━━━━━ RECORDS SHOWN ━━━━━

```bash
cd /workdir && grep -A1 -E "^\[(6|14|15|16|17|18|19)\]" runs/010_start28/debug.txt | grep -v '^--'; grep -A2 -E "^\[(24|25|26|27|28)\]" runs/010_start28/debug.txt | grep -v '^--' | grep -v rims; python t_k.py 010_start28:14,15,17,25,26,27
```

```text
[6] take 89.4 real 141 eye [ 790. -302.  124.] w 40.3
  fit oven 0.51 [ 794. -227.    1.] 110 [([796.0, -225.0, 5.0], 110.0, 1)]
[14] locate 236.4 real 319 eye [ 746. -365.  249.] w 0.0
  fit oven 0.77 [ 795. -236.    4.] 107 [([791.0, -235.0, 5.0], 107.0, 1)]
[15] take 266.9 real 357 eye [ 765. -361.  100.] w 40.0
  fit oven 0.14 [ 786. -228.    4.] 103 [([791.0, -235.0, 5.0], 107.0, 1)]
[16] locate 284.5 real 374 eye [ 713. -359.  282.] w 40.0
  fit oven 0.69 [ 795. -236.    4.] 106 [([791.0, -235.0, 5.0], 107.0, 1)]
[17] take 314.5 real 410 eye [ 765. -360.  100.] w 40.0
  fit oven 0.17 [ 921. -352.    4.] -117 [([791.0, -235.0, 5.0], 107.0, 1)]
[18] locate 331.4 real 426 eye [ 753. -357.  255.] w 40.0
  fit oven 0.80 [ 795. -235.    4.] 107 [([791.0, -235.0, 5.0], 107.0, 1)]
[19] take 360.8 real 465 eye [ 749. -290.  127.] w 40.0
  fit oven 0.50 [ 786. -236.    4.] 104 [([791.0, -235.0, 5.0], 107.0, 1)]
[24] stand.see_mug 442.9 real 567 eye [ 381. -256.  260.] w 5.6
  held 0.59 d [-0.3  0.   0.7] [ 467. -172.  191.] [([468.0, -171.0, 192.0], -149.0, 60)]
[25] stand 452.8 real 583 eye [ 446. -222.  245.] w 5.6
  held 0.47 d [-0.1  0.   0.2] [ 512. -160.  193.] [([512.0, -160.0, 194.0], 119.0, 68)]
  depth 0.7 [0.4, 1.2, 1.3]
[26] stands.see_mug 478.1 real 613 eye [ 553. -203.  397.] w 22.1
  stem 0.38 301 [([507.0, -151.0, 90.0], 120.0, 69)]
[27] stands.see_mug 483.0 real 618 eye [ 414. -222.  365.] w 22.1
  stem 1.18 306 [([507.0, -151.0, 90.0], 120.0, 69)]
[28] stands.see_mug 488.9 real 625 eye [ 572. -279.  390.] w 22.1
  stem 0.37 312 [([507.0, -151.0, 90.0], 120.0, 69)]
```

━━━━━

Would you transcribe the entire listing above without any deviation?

```bash
cd /workdir && grep -A1 -E "^\[(6|14|15|16|17|18|19)\]" runs/010_start28/debug.txt | grep -v '^--'; grep -A2 -E "^\[(24|25|26|27|28)\]" runs/010_start28/debug.txt | grep -v '^--' | grep -v rims; python t_k.py 010_start28:14,15,17,25,26,27
```

```text
[6] take 89.4 real 141 eye [ 790. -302.  124.] w 40.3
  fit oven 0.51 [ 794. -227.    1.] 110 [([796.0, -225.0, 5.0], 110.0, 1)]
[14] locate 236.4 real 319 eye [ 746. -365.  249.] w 0.0
  fit oven 0.77 [ 795. -236.    4.] 107 [([791.0, -235.0, 5.0], 107.0, 1)]
[15] take 266.9 real 357 eye [ 765. -361.  100.] w 40.0
  fit oven 0.14 [ 786. -228.    4.] 103 [([791.0, -235.0, 5.0], 107.0, 1)]
[16] locate 284.5 real 374 eye [ 713. -359.  282.] w 40.0
  fit oven 0.69 [ 795. -236.    4.] 106 [([791.0, -235.0, 5.0], 107.0, 1)]
[17] take 314.5 real 410 eye [ 765. -360.  100.] w 40.0
  fit oven 0.17 [ 921. -352.    4.] -117 [([791.0, -235.0, 5.0], 107.0, 1)]
[18] locate 331.4 real 426 eye [ 753. -357.  255.] w 40.0
  fit oven 0.80 [ 795. -235.    4.] 107 [([791.0, -235.0, 5.0], 107.0, 1)]
[19] take 360.8 real 465 eye [ 749. -290.  127.] w 40.0
  fit oven 0.50 [ 786. -236.    4.] 104 [([791.0, -235.0, 5.0], 107.0, 1)]
[24] stand.see_mug 442.9 real 567 eye [ 381. -256.  260.] w 5.6
  held 0.59 d [-0.3  0.   0.7] [ 467. -172.  191.] [([468.0, -171.0, 192.0], -149.0, 60)]
[25] stand 452.8 real 583 eye [ 446. -222.  245.] w 5.6
  held 0.47 d [-0.1  0.   0.2] [ 512. -160.  193.] [([512.0, -160.0, 194.0], 119.0, 68)]
  depth 0.7 [0.4, 1.2, 1.3]
[26] stands.see_mug 478.1 real 613 eye [ 553. -203.  397.] w 22.1
  stem 0.38 301 [([507.0, -151.0, 90.0], 120.0, 69)]
[27] stands.see_mug 483.0 real 618 eye [ 414. -222.  365.] w 22.1
  stem 1.18 306 [([507.0, -151.0, 90.0], 120.0, 69)]
[28] stands.see_mug 488.9 real 625 eye [ 572. -279.  390.] w 22.1
  stem 0.37 312 [([507.0, -151.0, 90.0], 120.0, 69)]
```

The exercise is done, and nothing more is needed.